We have 10 (biased) coins. When the $i$-th coin is tossed, the probability of heads is $i/10$ $(i = 1, ..., 10)$. We randomly select a coin, toss it, and get heads. Toss again the same coin. What is the probability that it lands heads up again?

I started with doing this:

Let $ H_1 = $ " We get heads on the first toss of a coin", $ H_2 = $ " We get heads on the second toss of a coin" , $ C_i = $ " The coin selected is the $i$-th coin"

Now I want to find $P(H_2$ $\cap$ $ H_1$ $ / C_i)$ for all $i \in $ {1,2,...,10}, that is, $\sum _{i=1}^{10} {P(H_2 /C_i) \cdot P(H_1/C_i)}$

But I'm getting a feeling that I'm doing something wrong. Any help would be much appreciated.

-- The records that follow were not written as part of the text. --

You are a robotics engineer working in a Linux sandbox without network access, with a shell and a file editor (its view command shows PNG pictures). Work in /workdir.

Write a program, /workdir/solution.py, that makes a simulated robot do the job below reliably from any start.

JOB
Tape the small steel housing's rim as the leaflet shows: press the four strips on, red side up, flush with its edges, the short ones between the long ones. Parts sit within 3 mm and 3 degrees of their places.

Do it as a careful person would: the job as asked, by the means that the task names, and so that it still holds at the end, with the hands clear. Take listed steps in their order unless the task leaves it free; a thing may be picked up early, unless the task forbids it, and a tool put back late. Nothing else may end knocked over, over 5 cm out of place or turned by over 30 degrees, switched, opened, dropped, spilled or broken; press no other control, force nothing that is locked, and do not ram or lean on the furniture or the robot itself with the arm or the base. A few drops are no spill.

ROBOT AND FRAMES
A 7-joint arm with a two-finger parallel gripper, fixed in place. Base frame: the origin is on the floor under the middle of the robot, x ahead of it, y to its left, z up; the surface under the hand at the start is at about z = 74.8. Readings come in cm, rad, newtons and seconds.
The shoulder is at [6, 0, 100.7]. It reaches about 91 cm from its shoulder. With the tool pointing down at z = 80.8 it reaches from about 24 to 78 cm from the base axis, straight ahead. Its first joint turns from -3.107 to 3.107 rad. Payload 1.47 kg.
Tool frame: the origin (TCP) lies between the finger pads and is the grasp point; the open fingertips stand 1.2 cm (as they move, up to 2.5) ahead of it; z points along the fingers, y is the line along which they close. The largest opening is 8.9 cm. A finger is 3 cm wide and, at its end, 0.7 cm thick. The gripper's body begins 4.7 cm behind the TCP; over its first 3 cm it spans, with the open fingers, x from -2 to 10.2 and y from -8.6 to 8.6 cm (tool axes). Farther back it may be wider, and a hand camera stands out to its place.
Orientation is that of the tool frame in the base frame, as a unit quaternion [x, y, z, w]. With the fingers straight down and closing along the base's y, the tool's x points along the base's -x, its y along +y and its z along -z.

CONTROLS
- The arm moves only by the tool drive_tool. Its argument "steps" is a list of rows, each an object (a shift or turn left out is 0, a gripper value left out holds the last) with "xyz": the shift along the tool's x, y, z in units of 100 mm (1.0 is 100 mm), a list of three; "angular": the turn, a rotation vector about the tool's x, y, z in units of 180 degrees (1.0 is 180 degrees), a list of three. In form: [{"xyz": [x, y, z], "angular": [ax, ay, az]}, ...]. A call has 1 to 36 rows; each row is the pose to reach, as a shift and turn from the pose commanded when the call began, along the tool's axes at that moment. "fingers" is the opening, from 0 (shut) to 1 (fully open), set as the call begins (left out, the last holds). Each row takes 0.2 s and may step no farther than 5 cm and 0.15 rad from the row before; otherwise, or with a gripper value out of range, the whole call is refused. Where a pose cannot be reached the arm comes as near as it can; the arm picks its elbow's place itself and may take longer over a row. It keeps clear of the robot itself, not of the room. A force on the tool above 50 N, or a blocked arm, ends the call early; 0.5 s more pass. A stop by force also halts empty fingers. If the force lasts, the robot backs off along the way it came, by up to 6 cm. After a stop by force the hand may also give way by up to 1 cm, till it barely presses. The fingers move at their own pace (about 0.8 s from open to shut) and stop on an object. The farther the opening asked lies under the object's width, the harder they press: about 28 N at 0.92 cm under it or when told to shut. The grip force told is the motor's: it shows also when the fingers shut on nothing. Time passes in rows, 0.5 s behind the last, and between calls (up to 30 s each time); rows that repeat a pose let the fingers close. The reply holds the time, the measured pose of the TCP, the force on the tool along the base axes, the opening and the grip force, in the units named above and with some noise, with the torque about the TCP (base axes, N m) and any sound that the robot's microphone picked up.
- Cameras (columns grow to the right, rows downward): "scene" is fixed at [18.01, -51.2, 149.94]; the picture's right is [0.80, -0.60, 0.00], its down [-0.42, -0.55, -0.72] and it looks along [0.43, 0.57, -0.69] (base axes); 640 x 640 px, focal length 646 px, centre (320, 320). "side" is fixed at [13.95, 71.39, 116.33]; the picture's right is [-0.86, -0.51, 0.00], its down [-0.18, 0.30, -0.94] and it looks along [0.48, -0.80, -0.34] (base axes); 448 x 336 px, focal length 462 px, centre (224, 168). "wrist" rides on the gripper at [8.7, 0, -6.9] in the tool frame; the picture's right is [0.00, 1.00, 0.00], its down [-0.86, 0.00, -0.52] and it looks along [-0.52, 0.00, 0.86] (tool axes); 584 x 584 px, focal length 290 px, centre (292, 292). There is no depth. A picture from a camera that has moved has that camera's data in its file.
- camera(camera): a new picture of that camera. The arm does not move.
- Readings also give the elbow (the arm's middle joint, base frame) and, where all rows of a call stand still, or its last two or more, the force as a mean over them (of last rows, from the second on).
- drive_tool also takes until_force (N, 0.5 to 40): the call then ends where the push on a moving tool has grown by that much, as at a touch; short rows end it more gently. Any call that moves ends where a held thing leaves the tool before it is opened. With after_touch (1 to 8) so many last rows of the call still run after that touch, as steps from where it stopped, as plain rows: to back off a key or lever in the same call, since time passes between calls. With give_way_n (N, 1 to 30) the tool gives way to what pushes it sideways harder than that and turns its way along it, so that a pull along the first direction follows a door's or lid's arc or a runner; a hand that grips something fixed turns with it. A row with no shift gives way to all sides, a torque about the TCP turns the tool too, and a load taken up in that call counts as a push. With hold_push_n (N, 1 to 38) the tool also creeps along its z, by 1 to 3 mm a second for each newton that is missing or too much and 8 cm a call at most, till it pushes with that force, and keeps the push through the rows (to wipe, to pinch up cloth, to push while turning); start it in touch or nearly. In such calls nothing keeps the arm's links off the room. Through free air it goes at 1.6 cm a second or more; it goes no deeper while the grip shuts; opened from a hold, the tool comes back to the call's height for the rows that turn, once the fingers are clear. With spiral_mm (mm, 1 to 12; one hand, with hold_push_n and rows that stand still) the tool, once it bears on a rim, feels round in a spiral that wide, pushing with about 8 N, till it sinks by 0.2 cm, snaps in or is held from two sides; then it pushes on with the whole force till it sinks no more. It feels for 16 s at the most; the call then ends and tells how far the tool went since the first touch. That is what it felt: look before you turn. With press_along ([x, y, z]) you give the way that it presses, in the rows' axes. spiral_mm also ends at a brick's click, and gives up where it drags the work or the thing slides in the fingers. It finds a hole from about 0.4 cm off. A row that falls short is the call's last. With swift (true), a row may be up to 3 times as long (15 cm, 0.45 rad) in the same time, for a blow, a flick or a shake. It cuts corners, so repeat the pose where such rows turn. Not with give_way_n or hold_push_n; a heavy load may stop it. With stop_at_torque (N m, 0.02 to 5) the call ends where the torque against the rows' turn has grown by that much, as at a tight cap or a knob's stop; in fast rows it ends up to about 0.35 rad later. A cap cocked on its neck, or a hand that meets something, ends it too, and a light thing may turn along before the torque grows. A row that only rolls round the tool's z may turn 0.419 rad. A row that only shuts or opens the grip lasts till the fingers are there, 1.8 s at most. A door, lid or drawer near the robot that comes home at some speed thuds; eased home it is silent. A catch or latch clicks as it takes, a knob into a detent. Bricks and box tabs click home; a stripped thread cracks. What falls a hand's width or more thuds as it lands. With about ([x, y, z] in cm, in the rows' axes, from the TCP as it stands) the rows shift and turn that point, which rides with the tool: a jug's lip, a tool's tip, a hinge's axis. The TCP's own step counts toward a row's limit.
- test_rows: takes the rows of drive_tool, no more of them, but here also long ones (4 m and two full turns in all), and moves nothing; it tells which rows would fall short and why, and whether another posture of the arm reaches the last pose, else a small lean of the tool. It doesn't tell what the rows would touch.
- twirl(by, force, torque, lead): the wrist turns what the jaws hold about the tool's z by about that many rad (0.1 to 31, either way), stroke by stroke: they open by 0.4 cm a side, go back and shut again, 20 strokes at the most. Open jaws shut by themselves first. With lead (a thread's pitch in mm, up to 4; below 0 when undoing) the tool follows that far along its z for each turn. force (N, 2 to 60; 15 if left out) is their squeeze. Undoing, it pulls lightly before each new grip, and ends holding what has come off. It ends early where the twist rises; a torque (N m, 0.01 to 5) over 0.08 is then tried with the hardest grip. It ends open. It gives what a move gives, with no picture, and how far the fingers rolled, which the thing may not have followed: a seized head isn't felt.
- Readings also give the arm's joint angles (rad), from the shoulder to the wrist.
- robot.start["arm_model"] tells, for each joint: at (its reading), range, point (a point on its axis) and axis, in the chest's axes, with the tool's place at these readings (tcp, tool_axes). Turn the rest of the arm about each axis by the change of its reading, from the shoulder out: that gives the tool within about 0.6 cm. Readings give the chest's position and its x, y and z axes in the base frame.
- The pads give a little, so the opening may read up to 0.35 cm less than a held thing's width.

\begin{equation}\begin{aligned}P(H_2|H_1) &= \sum_i P(H_2|H_1,i)P(i|H_1)\\ &= \sum_i \frac i{10}P(i|H_1),\end{aligned}\end{equation} The second line uses the fact that the coins are memoryless. So now we need the probability that given a coin said heads, it was coin $i$. For this we can use Bayes' theorem. Can you finish it from here?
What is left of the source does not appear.